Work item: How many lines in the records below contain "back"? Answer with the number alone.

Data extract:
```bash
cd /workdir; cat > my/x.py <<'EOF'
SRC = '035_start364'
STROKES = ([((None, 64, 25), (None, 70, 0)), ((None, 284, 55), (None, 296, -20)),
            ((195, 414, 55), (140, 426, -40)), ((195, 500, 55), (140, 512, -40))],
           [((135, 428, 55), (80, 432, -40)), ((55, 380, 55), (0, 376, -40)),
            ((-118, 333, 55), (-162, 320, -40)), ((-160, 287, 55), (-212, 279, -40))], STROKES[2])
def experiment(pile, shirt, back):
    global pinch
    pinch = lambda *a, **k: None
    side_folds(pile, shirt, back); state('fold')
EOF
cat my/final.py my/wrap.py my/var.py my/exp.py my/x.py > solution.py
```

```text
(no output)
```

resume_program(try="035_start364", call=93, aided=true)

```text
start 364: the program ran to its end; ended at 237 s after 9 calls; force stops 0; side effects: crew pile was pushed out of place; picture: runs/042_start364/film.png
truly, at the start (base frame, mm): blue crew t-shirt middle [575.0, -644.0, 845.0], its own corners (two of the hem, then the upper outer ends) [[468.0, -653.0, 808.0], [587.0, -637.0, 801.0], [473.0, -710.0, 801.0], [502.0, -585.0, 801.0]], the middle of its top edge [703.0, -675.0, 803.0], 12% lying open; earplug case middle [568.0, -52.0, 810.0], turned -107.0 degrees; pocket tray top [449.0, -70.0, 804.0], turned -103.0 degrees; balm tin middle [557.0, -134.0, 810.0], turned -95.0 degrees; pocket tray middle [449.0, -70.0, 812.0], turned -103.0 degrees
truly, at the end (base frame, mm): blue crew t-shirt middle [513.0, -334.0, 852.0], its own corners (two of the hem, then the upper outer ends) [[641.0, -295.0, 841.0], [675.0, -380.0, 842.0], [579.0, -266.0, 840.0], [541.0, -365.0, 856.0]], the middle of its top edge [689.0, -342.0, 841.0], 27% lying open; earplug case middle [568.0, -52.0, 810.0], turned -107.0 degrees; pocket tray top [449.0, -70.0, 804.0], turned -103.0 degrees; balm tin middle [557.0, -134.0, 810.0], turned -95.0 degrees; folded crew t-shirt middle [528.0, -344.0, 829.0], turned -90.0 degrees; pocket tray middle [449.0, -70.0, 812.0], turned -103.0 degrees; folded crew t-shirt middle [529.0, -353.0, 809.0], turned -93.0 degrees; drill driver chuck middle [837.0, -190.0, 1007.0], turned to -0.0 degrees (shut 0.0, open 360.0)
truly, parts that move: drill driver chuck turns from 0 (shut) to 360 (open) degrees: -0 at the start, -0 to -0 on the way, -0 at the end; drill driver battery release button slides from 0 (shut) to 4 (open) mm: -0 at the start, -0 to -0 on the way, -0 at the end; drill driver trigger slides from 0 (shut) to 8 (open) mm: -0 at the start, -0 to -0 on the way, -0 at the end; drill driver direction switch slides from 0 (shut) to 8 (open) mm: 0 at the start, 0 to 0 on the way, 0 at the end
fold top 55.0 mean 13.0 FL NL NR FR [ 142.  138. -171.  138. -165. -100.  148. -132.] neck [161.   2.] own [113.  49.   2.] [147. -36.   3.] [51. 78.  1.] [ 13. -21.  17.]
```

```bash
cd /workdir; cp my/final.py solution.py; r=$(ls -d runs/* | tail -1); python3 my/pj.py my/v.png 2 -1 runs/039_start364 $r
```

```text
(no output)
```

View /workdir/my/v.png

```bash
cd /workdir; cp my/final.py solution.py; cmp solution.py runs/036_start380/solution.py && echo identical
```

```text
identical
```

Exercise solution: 2